【Q】
71歳,男性。2歳の頃,ひどい水痘に罹患しました。全身,特に顔面に後遺症のあばたが残るほどであったと言います。成年してから数年に1度,比較的軽い帯状疱疹に罹患しました。帯状疱疹後神経痛(postherpetic neuralgia:PHN)は1度もありません。最後に罹患したのは4年前で,部位は左大腿外側ですが,該当箇所に知覚鈍麻と,数個の発赤丘疹が残り,持続的な痒みがあります。ときどき痒みがひどくなり,3,4個残っている丘疹の赤みが強まり,痛痒さを訴えます。アシクロビル軟膏を塗布すると20~30分で赤みと痒みが改善します。
帯状疱疹ウイルスが潜在するのは神経節と聞いていますが,この場合には帯状疱疹ウイルスは皮膚に残存していると考えられるでしょうか。
(東京都 W)
【A】
水痘の罹患は帯状疱疹の診断に必須とされる既往歴です。この症例における,「数年に1度の比較的軽い帯状疱疹」「帯状疱疹後の知覚鈍麻と持続的な痒み」「アシクロビル軟膏が奏効すること」「ウイルスの潜伏部位」について考察してみます。
「数年に1度の比較的軽い帯状疱疹」について,発症部位がわかりませんが,帯状疱疹の頻回の再発だけでなく,単純ヘルペスウイルス(herpes sim-plex virus:HSV)の再発の可能性もあるかと思います。
英国での家庭医の帯状疱疹は17%が誤診とされており,HSVとの鑑別が十分ではないようです(文献1)。わが国の皮膚科医の正診率は治験などのデータからは95%以上です。宮崎県皮膚科医会の調査による帯状疱疹の再発は,帯状疱疹の6%程度で,回数は4回まで,基礎疾患がなくても経験し,同部位もあるが,異なる部位のほうが多いとされています。
帯状疱疹後に3カ月以上続く痛みは,PHNとして知られています。今回のような「帯状疱疹後の知覚鈍麻と持続的な痒み」に関して,すなわち,知覚鈍麻や長期に続く掻痒感(postherpetic itch:PHI)は,PHNと同時に,または独立して発症することが知られています(文献2)。
病態は明らかではありませんが,神経因性(末梢神経や中枢神経障害)とされ,抗ヒスタミン薬や抗炎症薬は有効ではなく,PHNに有効な薬剤も期待できないとされます。掻痒感による過度な皮膚の傷害や,知覚鈍麻のためのやけどや自傷に注意が必要なケースがあります。

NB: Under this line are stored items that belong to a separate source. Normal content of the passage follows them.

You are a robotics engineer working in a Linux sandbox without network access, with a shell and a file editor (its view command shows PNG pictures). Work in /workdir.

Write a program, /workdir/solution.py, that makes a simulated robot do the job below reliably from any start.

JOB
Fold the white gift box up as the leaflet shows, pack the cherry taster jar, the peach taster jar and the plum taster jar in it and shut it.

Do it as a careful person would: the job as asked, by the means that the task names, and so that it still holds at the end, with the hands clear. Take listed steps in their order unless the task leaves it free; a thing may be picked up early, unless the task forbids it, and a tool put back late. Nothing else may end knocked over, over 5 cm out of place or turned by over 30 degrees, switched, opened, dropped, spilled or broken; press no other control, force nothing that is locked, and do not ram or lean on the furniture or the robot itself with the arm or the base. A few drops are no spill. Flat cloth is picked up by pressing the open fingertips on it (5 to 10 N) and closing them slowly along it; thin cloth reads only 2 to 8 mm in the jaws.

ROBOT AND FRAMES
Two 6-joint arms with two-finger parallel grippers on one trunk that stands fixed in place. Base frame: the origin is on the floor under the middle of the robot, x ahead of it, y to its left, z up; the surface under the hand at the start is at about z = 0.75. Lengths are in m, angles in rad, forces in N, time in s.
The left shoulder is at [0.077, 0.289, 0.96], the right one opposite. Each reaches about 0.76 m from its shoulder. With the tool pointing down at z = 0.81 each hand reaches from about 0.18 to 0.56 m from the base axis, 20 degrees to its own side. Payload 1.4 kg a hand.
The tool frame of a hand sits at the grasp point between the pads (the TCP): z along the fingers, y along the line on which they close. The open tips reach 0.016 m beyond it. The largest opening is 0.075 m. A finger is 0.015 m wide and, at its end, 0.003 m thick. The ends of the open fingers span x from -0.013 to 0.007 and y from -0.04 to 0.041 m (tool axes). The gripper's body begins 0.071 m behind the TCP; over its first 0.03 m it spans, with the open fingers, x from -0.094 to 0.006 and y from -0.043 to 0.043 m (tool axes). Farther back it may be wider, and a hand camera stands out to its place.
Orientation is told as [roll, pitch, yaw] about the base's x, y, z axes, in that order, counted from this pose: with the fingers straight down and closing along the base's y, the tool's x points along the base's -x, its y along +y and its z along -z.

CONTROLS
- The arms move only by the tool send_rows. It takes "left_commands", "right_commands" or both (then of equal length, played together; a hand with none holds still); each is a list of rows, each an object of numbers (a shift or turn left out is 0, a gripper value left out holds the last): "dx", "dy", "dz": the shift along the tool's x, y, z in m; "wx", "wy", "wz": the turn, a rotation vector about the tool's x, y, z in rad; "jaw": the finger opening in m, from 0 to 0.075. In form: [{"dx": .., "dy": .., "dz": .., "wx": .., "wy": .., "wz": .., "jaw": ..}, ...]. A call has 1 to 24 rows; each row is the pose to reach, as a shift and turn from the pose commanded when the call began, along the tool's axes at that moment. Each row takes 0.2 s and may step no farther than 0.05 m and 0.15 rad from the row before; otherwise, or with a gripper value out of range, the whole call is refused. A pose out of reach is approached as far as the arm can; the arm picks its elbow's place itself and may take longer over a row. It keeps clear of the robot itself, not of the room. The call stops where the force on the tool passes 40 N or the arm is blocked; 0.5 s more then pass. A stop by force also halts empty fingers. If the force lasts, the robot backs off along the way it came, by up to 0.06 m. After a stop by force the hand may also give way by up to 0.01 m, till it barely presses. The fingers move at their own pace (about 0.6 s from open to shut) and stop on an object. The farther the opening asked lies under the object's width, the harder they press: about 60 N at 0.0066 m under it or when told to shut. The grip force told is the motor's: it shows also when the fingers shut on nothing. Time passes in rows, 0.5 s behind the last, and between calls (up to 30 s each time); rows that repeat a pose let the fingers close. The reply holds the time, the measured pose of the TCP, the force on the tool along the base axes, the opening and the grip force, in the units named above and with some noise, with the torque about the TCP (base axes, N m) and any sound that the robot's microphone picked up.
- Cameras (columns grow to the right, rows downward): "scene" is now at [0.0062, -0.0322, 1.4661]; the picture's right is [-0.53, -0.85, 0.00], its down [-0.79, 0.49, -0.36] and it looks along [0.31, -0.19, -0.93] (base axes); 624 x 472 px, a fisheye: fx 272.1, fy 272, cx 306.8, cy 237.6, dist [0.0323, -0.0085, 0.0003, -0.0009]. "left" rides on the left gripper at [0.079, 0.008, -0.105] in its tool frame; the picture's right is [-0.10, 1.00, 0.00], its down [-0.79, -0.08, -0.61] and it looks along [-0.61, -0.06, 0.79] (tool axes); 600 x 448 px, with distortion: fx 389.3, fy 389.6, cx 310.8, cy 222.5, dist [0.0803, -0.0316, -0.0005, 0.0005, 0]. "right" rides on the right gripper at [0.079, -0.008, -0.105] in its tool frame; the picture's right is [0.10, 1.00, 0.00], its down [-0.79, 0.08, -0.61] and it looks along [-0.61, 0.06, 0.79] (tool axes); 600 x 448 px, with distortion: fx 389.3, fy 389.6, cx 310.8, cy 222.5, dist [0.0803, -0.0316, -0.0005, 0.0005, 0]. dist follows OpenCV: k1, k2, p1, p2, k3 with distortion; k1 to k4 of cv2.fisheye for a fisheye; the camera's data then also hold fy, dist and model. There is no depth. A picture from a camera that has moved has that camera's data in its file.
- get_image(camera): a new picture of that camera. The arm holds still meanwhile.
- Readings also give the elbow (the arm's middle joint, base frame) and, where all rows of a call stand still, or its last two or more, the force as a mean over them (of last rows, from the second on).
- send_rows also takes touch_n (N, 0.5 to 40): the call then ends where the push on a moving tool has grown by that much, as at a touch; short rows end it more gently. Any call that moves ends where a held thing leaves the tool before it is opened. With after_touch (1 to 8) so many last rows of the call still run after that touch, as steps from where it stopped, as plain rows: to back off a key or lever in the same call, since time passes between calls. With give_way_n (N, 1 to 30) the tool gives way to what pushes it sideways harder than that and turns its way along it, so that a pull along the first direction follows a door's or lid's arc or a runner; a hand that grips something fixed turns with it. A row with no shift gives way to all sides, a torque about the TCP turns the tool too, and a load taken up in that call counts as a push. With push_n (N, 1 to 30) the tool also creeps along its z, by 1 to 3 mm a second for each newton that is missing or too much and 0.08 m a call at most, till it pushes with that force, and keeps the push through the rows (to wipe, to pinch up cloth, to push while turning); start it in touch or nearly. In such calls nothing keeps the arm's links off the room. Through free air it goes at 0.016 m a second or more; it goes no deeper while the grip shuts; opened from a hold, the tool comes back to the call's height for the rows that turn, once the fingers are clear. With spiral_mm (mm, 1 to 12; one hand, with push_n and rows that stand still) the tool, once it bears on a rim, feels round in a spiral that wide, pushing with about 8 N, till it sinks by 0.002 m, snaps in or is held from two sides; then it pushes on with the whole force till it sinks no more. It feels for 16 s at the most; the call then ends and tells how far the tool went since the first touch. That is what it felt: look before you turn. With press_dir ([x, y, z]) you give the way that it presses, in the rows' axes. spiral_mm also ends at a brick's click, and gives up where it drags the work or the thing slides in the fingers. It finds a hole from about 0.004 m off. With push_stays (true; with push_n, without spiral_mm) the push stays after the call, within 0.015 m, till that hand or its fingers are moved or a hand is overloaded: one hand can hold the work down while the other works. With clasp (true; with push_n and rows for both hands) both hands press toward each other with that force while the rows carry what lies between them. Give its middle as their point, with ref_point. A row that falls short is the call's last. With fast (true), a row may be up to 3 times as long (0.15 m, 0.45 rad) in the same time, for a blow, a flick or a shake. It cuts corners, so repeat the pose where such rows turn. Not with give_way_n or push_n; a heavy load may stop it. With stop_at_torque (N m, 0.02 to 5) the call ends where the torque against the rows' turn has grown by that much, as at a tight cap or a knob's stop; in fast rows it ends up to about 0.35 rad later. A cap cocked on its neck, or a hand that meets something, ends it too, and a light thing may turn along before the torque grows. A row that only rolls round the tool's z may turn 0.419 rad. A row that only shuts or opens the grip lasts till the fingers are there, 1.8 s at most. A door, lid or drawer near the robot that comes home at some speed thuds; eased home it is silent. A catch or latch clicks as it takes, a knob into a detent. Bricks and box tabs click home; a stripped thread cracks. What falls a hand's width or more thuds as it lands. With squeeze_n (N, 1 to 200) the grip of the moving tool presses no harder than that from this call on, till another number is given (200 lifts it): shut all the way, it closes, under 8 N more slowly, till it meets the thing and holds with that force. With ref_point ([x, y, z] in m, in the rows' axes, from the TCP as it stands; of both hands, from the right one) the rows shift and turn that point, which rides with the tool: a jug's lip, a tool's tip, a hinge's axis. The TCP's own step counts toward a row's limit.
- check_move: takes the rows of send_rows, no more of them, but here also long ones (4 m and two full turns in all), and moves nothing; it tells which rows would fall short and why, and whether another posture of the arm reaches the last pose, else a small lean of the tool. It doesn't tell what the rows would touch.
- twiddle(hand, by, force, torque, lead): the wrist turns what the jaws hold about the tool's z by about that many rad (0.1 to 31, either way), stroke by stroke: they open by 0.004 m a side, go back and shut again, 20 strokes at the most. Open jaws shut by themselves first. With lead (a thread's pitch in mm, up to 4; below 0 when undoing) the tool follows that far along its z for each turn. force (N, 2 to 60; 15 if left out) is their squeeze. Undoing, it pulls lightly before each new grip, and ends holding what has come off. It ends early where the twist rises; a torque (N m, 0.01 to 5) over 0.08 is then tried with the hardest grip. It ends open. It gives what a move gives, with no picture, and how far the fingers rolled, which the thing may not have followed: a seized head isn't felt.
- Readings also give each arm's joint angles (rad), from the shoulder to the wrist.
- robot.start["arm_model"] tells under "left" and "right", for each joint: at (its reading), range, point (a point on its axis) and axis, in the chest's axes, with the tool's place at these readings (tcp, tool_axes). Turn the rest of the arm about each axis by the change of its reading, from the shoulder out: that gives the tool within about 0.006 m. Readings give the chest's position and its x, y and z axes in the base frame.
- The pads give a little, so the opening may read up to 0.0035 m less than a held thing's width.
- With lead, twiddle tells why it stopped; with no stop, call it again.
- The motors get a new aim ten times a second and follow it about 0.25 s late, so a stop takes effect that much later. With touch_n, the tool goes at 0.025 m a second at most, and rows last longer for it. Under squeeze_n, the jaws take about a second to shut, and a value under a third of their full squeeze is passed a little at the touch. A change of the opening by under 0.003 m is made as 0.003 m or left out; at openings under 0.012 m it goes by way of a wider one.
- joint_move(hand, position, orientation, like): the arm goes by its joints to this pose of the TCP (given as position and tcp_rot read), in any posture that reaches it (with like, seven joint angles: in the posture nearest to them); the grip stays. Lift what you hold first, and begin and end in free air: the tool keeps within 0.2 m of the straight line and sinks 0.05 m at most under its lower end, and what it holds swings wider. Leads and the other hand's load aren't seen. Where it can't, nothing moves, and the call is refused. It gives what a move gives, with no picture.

PHIには有効な治療がない中で,アシクロビル軟膏が抗ヒスタミン薬などのように,20~30分ほどで痒みを改善させたということで,この症例では治療になったようです。PHIではウイルスの増殖を伴わないことから,アシクロビル軟膏の抗ウイルス作用による効果とは考えにくいと思われます。
「ウイルスの潜伏部位」に関して,動物でのHSVの皮膚感染では,皮膚の移植によってHSV感染が起こることから,短期的には一部皮膚に潜伏すると考えられます。しかし,水痘・帯状疱疹ウイルス(varicella zoster virus:VZV)は,水痘の際に,皮膚で増えたウイルスが知覚神経終末から三叉神経節や脊髄後根神経節に至り,そこで潜伏感染します。
VZVは神経節から神経束のシュワン細胞に感染し,神経損傷を起こしながら下行して皮膚に至るので,神経支配領域に沿った皮膚病変を形成します。神経束は神経周膜や神経上膜に包まれているので,ウイルスが免疫にさらされるのは皮膚に至ってからです。
このように3~5日程度の前駆痛を伴い,神経損傷に伴う帯状疱疹特有の痛みを生じます(文献3)。メカニズムは異なりますが,PHNを生じるように,知覚鈍麻と掻痒(PHI)を生じると思われます。
1) Scott FT, et al:J Med Virol. 2003;70 Suppl 1:S24-30.
2) Dworkin RH, et al:Clin Infect Dis. 2007;44 Suppl 1:S1-26.
3) Hama Y, et al:J Virol. 2010;84(3):1616-24.